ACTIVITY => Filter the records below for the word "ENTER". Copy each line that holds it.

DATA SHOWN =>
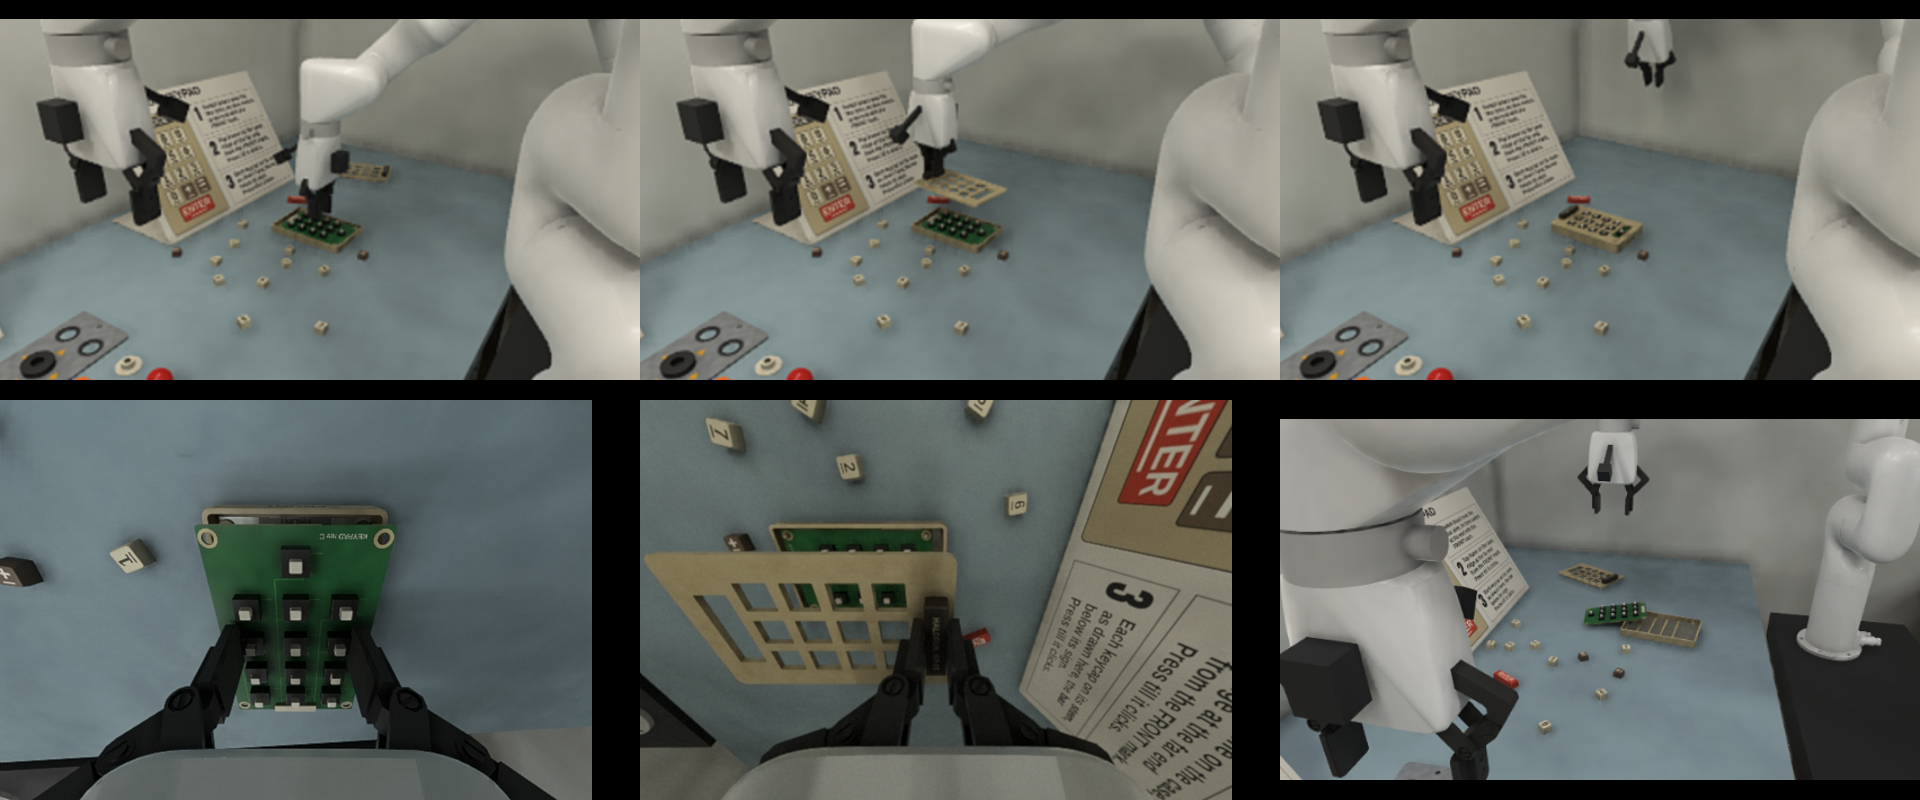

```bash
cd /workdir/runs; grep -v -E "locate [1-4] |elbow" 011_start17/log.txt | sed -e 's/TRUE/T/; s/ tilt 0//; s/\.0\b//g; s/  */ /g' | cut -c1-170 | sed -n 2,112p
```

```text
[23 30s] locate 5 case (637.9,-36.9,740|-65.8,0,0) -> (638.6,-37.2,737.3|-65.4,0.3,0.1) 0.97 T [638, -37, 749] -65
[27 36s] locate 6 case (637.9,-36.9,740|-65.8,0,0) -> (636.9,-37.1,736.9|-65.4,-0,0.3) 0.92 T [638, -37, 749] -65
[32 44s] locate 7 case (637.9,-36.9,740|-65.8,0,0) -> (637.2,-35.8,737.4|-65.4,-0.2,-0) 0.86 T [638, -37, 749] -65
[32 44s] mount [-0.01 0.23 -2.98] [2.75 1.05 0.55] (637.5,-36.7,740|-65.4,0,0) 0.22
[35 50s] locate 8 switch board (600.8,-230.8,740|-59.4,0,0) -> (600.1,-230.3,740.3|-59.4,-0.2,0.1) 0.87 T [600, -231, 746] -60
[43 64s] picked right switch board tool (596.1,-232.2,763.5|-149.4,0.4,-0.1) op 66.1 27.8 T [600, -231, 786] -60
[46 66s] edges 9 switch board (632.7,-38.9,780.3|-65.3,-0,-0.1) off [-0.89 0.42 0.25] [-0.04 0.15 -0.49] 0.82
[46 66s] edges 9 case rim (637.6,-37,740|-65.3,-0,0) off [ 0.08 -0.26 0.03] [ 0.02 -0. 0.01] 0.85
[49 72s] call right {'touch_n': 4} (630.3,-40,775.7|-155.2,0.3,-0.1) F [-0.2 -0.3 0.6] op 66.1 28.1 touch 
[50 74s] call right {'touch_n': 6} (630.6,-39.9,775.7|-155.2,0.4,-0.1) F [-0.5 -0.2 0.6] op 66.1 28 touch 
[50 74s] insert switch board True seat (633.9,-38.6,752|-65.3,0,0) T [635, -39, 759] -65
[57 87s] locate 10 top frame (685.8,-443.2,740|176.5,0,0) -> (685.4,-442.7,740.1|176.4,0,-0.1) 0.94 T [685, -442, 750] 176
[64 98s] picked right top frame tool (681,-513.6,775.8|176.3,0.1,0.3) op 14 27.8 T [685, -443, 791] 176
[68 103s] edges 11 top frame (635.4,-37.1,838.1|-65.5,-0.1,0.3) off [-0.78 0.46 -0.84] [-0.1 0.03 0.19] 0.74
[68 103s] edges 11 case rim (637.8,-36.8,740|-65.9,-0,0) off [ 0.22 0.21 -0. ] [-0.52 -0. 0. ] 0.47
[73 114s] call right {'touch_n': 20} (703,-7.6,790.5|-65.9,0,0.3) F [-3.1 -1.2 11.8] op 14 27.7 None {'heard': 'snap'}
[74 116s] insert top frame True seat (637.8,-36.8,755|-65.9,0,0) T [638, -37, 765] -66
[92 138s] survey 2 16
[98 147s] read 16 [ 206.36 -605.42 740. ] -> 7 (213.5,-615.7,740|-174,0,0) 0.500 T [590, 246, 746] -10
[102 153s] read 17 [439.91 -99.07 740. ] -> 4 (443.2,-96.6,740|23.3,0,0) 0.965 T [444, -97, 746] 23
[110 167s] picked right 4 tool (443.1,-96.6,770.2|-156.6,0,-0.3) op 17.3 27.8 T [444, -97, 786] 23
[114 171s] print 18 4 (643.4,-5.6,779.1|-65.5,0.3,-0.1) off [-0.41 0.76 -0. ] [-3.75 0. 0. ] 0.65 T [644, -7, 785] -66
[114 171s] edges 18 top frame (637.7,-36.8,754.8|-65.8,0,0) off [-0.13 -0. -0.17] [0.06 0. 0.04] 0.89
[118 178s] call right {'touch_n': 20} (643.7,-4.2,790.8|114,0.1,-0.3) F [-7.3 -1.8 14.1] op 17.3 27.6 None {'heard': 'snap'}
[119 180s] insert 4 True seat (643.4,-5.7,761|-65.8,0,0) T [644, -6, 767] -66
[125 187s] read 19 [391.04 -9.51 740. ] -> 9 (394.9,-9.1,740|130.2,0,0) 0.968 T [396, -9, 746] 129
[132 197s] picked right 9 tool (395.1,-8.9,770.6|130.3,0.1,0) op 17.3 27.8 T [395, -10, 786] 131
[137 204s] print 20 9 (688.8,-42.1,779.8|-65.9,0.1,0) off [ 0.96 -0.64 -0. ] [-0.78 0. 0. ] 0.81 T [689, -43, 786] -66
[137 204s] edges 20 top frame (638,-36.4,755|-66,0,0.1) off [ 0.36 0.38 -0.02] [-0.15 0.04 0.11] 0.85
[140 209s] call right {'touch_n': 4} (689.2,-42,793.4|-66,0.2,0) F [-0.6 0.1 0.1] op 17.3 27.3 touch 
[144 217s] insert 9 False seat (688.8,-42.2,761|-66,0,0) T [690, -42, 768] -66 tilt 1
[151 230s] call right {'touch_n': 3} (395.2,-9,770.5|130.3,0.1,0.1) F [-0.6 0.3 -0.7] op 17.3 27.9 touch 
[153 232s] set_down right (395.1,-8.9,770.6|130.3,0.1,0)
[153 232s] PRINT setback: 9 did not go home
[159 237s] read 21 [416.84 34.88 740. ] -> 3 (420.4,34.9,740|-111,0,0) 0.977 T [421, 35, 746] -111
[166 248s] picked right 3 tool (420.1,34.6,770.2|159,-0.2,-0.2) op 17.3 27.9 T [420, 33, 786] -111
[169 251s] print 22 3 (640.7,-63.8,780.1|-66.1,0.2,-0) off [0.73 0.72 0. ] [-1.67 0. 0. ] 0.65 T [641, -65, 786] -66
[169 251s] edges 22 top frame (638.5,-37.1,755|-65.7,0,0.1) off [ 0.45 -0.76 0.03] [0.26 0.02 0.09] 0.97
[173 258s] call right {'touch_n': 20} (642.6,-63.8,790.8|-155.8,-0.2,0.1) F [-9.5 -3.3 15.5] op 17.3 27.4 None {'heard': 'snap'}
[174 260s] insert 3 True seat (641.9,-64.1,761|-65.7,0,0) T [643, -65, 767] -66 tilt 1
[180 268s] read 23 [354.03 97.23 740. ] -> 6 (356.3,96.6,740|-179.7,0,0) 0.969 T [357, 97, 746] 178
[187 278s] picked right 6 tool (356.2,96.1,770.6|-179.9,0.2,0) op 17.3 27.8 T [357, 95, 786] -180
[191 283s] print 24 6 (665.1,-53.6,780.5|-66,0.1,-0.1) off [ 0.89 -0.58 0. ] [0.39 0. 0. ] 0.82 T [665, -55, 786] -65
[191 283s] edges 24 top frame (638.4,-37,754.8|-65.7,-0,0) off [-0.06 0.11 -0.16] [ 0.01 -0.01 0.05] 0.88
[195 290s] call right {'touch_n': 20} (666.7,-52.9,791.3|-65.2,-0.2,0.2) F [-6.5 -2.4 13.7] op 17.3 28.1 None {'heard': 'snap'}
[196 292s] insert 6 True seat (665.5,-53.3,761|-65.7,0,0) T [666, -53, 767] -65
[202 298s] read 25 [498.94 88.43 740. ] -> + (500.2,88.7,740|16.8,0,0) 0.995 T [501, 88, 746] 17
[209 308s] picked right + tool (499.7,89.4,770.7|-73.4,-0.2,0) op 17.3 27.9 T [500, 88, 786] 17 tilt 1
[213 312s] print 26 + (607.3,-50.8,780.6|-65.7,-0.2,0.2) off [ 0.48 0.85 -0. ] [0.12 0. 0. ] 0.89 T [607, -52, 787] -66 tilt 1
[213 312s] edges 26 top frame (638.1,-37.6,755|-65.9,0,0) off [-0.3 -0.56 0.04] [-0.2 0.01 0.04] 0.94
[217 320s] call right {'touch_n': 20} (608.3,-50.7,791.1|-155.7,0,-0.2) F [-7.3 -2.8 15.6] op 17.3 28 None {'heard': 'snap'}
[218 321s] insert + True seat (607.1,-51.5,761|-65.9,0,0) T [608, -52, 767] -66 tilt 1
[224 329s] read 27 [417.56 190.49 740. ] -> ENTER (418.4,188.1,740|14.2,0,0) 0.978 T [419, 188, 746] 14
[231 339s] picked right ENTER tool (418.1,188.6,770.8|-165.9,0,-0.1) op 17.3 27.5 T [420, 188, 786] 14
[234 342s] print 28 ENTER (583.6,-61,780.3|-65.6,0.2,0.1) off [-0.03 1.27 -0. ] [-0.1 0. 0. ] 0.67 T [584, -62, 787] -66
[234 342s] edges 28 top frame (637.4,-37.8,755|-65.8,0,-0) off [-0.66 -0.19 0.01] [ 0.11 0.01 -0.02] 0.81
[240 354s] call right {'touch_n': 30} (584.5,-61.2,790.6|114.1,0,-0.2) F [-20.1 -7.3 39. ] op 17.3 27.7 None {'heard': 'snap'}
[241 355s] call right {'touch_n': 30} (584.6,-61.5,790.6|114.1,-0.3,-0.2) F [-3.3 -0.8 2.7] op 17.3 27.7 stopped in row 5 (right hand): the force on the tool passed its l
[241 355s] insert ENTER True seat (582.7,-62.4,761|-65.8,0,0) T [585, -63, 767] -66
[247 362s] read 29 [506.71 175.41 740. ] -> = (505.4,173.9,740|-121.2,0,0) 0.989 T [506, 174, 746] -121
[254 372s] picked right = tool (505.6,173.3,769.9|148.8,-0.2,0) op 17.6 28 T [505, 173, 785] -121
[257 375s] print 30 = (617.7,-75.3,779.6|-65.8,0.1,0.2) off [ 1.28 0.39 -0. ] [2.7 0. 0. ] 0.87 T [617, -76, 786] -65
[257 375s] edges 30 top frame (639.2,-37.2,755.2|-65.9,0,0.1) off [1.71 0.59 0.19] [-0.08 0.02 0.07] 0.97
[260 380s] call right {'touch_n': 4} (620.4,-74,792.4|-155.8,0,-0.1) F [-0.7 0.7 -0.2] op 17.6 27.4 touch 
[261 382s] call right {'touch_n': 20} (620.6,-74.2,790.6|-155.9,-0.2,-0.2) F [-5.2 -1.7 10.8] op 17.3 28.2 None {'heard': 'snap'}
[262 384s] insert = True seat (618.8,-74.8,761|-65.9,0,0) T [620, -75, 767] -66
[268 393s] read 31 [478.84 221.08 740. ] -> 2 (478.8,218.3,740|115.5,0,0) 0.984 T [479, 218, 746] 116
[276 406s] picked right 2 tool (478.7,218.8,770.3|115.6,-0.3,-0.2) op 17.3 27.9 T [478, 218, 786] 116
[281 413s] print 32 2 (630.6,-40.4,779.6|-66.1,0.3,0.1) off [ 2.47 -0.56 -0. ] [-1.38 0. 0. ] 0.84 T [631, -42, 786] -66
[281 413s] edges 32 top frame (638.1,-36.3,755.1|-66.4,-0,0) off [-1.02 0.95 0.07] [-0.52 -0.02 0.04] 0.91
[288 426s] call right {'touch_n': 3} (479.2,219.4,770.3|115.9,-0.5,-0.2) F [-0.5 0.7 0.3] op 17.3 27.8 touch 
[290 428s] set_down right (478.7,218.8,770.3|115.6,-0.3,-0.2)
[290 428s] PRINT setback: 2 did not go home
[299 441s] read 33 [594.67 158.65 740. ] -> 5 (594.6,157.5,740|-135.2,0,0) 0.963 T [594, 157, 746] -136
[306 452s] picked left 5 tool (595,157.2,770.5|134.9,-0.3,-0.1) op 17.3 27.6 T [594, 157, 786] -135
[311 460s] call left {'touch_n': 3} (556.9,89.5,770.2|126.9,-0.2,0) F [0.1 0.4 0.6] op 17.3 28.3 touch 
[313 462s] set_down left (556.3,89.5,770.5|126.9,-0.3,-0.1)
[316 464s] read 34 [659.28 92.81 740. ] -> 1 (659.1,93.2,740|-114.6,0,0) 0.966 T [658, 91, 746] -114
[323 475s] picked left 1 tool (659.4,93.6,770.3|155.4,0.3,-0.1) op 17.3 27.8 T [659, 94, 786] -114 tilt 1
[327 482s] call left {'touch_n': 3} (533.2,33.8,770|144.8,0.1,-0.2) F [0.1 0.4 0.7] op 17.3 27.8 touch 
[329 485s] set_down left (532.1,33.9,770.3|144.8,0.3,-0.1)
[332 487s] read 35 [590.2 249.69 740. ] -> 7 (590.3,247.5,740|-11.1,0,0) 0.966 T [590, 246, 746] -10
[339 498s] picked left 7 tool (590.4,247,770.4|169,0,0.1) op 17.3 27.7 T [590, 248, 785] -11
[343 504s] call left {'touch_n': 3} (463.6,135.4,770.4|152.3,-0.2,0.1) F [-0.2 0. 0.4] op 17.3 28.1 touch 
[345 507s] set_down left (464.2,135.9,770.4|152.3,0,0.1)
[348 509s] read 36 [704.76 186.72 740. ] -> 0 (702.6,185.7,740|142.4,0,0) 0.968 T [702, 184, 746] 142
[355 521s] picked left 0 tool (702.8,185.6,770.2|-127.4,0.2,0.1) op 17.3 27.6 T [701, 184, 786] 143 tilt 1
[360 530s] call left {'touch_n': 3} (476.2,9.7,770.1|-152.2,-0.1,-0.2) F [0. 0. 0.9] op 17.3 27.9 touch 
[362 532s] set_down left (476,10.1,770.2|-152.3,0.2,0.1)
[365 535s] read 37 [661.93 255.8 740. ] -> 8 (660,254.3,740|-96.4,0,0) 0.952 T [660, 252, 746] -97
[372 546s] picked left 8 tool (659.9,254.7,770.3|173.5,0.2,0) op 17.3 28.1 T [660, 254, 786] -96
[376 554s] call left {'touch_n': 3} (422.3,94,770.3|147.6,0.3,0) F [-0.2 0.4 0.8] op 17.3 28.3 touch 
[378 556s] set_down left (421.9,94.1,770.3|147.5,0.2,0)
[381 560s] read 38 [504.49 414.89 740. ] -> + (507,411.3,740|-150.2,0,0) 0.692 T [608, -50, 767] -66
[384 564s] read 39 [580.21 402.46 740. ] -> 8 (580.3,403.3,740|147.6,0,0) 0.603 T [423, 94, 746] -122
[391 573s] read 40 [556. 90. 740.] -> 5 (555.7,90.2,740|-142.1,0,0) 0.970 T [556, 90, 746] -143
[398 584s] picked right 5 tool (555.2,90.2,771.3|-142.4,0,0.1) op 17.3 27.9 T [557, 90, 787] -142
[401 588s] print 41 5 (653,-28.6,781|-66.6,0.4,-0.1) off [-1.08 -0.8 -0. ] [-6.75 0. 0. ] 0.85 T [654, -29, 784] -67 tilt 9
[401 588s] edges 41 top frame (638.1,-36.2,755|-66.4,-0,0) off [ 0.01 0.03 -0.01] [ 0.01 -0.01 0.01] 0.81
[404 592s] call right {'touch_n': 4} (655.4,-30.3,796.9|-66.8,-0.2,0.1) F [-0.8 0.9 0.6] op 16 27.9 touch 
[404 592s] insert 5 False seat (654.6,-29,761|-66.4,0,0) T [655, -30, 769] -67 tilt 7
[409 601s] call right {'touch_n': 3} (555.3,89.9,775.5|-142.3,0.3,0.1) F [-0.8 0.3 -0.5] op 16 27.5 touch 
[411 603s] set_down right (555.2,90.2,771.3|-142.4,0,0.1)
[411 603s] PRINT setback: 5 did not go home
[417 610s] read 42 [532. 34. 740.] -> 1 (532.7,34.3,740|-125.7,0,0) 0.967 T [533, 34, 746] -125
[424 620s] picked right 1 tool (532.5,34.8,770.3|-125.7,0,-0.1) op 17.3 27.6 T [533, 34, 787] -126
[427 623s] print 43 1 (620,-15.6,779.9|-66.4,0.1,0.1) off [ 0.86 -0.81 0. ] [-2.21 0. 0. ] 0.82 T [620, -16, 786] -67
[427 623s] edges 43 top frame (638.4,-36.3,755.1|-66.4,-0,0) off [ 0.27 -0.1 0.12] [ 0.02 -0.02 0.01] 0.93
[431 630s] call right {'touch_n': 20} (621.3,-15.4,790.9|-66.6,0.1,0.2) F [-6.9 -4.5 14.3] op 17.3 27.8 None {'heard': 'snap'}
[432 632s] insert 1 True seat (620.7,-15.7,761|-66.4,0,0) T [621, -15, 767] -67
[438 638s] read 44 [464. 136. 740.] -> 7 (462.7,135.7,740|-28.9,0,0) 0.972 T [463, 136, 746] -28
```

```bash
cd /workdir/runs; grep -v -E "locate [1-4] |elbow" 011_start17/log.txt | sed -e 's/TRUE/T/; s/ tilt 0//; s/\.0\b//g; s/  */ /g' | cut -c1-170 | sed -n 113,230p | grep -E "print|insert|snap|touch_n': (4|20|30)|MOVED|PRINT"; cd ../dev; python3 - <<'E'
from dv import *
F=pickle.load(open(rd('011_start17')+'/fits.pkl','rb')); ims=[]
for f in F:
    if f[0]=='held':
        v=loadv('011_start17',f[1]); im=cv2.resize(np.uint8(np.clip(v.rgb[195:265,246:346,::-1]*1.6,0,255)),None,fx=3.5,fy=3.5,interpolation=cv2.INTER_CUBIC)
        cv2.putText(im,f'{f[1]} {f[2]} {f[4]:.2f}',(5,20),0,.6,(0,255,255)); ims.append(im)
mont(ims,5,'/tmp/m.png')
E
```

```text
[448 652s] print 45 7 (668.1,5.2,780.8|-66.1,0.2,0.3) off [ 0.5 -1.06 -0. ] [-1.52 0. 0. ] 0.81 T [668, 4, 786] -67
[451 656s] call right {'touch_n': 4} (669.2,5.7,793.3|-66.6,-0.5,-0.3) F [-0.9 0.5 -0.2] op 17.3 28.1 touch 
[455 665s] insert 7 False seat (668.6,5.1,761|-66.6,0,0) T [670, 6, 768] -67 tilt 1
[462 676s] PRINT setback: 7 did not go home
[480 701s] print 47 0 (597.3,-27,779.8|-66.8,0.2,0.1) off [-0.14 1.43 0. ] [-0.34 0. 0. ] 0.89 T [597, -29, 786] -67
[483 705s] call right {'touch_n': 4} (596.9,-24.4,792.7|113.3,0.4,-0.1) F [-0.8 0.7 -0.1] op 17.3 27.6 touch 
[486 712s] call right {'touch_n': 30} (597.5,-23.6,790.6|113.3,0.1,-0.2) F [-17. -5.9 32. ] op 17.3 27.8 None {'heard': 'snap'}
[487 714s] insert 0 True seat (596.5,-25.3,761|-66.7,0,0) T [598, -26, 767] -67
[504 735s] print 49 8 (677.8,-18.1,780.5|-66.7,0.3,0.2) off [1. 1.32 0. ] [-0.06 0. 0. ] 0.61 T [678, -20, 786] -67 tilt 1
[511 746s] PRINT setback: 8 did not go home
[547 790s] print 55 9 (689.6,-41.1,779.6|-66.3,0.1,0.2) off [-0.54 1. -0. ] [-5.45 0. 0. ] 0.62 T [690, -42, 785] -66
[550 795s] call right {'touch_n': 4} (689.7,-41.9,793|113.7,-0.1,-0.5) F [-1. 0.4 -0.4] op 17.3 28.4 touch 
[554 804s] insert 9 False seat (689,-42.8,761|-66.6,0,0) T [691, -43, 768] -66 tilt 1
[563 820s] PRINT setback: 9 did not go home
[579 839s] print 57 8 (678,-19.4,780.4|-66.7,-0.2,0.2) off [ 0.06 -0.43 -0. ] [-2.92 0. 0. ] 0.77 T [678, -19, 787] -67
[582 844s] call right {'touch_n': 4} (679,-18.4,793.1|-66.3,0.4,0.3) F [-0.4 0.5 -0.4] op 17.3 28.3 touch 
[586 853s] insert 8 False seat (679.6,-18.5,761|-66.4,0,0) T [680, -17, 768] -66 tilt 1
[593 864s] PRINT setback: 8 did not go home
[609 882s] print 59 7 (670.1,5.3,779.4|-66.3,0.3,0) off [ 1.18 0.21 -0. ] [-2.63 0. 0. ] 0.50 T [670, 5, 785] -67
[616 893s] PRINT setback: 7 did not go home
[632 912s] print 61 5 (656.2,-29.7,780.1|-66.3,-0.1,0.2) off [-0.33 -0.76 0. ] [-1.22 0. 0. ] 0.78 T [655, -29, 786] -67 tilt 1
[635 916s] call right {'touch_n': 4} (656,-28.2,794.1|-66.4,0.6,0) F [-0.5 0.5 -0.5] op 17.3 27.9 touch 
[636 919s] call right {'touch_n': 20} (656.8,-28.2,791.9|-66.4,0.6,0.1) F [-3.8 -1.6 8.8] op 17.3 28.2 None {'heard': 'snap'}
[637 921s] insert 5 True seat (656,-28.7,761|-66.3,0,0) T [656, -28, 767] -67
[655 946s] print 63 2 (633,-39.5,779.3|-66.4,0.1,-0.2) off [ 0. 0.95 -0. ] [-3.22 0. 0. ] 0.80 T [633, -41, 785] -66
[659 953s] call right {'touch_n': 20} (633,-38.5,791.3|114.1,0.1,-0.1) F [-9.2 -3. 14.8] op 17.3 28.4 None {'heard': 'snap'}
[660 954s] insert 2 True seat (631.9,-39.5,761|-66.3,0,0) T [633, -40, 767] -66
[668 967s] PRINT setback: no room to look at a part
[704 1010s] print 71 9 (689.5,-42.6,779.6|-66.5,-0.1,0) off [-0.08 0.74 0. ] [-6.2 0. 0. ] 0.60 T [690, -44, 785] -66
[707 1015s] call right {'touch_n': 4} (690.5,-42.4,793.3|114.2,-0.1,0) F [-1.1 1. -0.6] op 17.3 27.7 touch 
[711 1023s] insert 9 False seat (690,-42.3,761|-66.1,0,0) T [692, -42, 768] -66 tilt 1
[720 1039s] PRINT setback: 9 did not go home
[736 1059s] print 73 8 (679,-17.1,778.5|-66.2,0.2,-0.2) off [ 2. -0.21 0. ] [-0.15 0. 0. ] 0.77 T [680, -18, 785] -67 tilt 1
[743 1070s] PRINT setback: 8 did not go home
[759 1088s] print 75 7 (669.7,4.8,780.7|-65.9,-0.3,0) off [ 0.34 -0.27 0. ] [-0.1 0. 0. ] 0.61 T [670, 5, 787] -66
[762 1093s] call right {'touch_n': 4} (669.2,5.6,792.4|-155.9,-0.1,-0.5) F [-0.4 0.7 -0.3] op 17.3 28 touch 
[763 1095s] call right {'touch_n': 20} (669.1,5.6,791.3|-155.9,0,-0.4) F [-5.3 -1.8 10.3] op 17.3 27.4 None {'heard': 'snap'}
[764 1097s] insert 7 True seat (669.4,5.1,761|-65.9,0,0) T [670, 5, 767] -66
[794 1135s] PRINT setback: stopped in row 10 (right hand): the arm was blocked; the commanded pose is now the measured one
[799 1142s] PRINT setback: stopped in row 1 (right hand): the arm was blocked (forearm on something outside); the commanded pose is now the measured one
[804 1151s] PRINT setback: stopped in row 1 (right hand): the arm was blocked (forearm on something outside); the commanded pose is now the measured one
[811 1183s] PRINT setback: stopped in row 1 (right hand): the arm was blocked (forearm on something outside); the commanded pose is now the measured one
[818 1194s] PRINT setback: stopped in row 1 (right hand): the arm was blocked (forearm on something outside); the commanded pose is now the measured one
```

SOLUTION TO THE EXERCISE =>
[224 329s] read 27 [417.56 190.49 740. ] -> ENTER (418.4,188.1,740|14.2,0,0) 0.978 T [419, 188, 746] 14
[231 339s] picked right ENTER tool (418.1,188.6,770.8|-165.9,0,-0.1) op 17.3 27.5 T [420, 188, 786] 14
[234 342s] print 28 ENTER (583.6,-61,780.3|-65.6,0.2,0.1) off [-0.03 1.27 -0. ] [-0.1 0. 0. ] 0.67 T [584, -62, 787] -66
[241 355s] insert ENTER True seat (582.7,-62.4,761|-65.8,0,0) T [585, -63, 767] -66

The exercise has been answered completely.